All joking aside, if we take this extremely irritating woman’s experience as a model for chronic adjustment disorder or “a milder form of PTSD,” then every single soldier that goes through infantry basic training needs to be on medication regardless of combat experience. Basic training sucked. They made me march with heavy weaponry, carrying lots of ammunition. They made me lie in the dirt and pull security “in case” the enemy attacked us with artillery simulation rounds and blanks. They deprived me of sleep. They made me shit in a hole dug in the ground. They wouldn’t let me call home or use the Internet at all.
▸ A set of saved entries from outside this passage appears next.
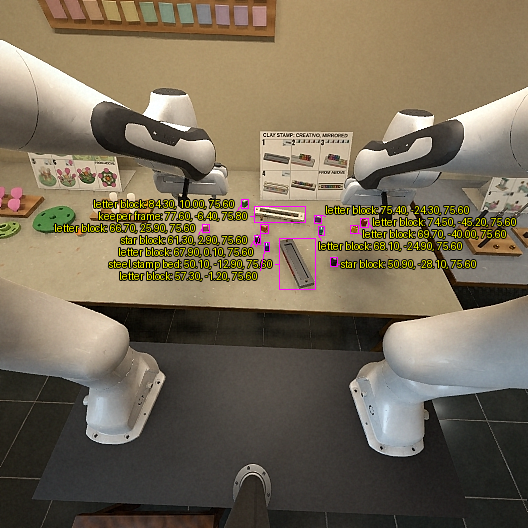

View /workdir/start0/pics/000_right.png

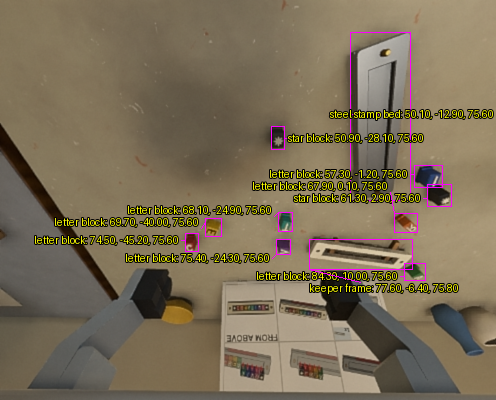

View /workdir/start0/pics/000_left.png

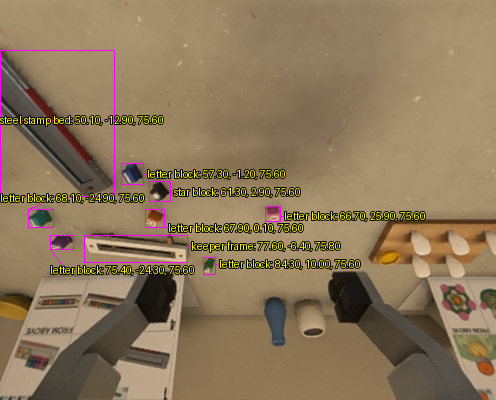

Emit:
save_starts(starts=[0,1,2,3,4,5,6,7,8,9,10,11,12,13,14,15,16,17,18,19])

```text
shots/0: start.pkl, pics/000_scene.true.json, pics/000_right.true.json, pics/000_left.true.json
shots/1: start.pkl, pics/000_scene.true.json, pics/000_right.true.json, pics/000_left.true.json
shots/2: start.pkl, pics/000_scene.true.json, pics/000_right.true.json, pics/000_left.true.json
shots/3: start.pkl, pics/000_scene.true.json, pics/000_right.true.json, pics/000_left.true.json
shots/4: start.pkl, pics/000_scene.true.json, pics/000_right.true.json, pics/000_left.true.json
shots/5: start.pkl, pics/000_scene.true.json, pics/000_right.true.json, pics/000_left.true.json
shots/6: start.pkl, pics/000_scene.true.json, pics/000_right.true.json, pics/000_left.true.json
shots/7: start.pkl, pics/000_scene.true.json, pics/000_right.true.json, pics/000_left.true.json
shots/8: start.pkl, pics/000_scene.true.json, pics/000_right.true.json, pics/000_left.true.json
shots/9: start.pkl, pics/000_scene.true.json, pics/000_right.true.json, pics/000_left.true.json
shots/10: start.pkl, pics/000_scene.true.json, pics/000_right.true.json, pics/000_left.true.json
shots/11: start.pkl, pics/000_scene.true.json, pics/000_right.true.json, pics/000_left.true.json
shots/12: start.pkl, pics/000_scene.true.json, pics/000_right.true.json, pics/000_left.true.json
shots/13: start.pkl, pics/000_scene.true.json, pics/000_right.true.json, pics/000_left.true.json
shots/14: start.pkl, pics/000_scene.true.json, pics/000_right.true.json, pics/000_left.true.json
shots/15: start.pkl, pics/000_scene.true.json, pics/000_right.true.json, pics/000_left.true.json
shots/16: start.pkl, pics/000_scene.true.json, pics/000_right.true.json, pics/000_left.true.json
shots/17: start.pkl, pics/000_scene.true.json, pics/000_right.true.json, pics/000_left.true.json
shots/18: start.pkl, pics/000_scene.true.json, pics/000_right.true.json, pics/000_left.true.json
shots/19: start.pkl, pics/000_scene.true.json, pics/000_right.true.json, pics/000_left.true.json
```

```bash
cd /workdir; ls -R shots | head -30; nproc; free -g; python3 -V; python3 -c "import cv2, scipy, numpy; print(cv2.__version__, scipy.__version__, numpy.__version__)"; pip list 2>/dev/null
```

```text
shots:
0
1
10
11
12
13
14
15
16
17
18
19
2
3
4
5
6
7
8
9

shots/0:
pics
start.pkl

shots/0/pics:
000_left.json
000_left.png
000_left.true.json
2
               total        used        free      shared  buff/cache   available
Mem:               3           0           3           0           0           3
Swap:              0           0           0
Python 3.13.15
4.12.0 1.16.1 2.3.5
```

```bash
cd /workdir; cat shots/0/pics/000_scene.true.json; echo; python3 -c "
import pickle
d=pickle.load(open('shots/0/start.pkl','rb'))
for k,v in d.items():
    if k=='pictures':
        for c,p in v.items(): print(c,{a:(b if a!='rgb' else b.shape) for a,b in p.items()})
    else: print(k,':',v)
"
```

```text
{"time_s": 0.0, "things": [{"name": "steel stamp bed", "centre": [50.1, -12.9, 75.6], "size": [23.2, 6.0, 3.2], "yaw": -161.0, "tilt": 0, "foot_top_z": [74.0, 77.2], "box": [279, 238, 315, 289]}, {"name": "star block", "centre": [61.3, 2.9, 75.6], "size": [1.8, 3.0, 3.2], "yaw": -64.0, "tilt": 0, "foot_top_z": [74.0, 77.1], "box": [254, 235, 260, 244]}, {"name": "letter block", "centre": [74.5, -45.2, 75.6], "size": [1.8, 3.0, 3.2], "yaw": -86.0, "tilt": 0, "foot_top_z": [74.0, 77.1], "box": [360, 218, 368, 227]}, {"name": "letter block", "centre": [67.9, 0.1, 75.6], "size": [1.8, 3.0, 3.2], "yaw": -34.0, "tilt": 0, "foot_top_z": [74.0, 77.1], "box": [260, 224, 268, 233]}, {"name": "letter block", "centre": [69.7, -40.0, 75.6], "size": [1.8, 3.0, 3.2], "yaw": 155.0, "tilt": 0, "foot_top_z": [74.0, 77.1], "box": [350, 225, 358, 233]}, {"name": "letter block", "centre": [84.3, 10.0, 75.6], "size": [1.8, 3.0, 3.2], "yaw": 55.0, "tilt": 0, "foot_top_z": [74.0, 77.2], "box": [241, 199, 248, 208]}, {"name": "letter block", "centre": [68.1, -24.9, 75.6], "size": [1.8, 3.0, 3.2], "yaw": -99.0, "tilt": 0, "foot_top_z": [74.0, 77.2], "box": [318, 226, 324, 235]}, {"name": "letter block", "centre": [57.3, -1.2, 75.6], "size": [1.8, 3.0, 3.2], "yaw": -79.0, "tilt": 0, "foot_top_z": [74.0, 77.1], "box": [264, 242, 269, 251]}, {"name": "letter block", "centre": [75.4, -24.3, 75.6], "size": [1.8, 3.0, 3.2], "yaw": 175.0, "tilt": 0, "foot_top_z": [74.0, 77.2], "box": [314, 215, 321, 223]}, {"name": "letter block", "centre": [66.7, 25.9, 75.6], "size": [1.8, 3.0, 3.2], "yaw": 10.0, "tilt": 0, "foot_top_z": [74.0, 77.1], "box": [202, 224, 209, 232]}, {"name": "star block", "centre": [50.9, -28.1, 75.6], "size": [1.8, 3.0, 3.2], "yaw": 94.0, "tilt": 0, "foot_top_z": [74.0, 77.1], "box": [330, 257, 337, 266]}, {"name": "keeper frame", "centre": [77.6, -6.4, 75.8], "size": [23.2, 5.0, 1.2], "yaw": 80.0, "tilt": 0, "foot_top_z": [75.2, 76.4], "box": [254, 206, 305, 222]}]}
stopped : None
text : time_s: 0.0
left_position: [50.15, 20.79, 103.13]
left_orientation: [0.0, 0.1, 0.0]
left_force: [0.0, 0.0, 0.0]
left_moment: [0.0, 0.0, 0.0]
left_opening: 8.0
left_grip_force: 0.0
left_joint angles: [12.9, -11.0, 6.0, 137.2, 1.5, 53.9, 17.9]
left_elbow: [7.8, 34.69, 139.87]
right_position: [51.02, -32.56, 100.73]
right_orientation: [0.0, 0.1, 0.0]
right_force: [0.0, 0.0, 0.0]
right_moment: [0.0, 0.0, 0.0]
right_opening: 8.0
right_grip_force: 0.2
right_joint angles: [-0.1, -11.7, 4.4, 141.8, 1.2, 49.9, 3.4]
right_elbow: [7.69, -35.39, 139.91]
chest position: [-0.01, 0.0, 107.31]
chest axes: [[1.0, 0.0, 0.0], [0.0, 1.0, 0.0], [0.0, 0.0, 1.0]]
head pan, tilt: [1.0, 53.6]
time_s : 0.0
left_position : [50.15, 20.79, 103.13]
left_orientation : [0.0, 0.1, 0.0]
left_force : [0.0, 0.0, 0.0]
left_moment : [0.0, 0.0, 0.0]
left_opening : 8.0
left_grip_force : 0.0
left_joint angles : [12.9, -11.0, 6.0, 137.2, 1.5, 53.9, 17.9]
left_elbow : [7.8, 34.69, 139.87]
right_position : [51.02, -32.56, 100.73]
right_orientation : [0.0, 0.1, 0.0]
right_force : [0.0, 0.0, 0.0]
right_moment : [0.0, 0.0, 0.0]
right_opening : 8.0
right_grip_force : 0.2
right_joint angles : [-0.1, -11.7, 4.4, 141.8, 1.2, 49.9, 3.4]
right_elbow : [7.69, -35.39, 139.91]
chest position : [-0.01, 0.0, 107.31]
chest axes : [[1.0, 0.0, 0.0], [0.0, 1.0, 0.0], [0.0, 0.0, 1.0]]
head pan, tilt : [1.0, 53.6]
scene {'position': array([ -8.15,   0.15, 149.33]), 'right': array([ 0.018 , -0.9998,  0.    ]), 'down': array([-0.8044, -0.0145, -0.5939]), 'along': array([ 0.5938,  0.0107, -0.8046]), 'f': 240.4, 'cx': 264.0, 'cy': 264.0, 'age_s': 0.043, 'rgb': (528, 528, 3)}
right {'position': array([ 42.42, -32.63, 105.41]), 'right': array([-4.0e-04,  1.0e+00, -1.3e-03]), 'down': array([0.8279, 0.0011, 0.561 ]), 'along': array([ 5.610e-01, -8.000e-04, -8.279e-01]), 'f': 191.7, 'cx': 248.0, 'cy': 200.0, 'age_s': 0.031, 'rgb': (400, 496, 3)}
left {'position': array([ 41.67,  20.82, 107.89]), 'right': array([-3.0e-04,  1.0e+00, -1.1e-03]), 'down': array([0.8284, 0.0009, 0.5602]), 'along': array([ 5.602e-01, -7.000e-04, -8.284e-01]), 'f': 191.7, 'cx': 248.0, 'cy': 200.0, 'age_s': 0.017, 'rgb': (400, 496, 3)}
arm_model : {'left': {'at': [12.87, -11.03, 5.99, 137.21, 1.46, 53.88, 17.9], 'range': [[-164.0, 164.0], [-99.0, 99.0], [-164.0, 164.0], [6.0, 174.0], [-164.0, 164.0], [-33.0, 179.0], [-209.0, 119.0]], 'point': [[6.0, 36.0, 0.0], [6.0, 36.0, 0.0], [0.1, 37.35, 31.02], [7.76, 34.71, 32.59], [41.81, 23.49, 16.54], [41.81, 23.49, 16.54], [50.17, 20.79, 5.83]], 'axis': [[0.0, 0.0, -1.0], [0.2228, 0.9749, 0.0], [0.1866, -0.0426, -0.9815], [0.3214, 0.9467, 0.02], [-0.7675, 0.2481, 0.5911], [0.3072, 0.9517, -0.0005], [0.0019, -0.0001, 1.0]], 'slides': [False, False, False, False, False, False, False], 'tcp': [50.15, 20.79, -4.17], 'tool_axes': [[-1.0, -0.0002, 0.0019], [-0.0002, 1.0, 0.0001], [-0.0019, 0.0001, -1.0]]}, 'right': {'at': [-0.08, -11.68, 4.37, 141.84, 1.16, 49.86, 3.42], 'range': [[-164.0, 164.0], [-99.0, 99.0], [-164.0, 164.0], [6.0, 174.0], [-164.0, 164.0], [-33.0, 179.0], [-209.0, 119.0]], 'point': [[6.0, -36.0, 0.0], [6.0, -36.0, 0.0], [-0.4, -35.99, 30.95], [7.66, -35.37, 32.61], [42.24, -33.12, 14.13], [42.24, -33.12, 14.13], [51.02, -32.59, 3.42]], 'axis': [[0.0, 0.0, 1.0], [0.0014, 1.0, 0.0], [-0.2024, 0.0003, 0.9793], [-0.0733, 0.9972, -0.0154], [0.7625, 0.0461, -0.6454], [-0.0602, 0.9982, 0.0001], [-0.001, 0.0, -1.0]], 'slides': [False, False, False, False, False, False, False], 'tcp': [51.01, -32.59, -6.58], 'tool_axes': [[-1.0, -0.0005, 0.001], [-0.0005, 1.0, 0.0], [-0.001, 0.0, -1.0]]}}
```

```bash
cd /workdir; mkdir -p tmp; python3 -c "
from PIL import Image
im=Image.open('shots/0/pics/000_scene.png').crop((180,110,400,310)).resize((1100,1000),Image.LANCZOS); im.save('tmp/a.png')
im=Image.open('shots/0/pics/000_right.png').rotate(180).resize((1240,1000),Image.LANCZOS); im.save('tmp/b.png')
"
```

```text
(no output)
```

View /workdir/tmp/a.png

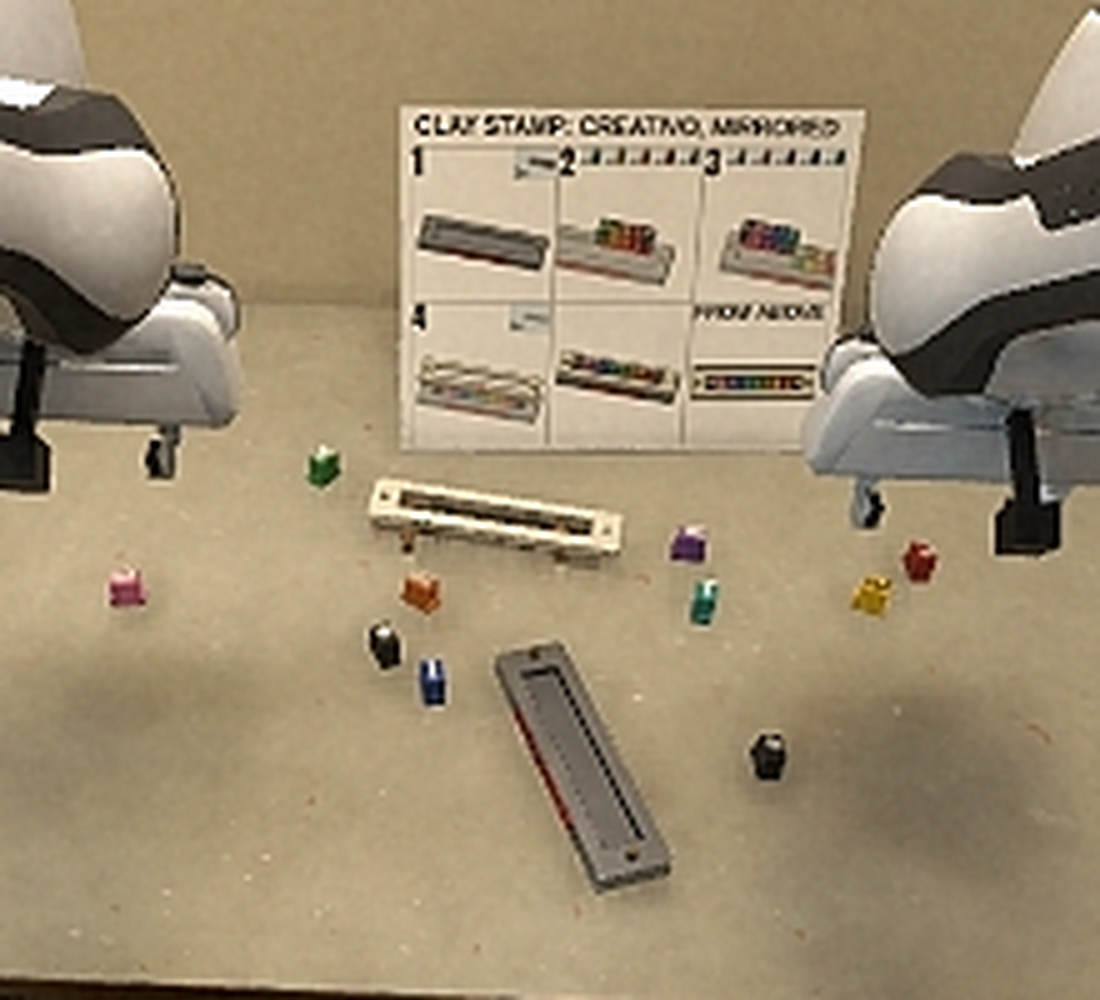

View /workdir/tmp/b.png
They kicked me out of the chow hall before I could eat all my soggy vegetables because my heels weren’t being held together properly while I ate. They made me do a lot, and I mean A LOT, of push-ups when I didn’t want to. I wasn’t allowed to have ice cream after my meals, even though they served it in the chow hall. I had to clean and wax the floor for hours on end to make it shiny, even though I wasn’t allowed to walk on it unless I was cleaning it. I had to spend hours organizing my wall locker, only to have a drill sergeant come by and rip everything out and make me start all over again. They made me stay up and pull fire guard in the bay and I had to listen to a bunch of nasty guys burp, snore, and fart all night; and now going to sleep without those sounds (and smells) just isn’t the same. If that doesn’t qualify for Post Traumatic Stress, I don’t know what does.
Wait… wait… no, on second thought I do know. But I’m not gonna sit here and whine about it for attention.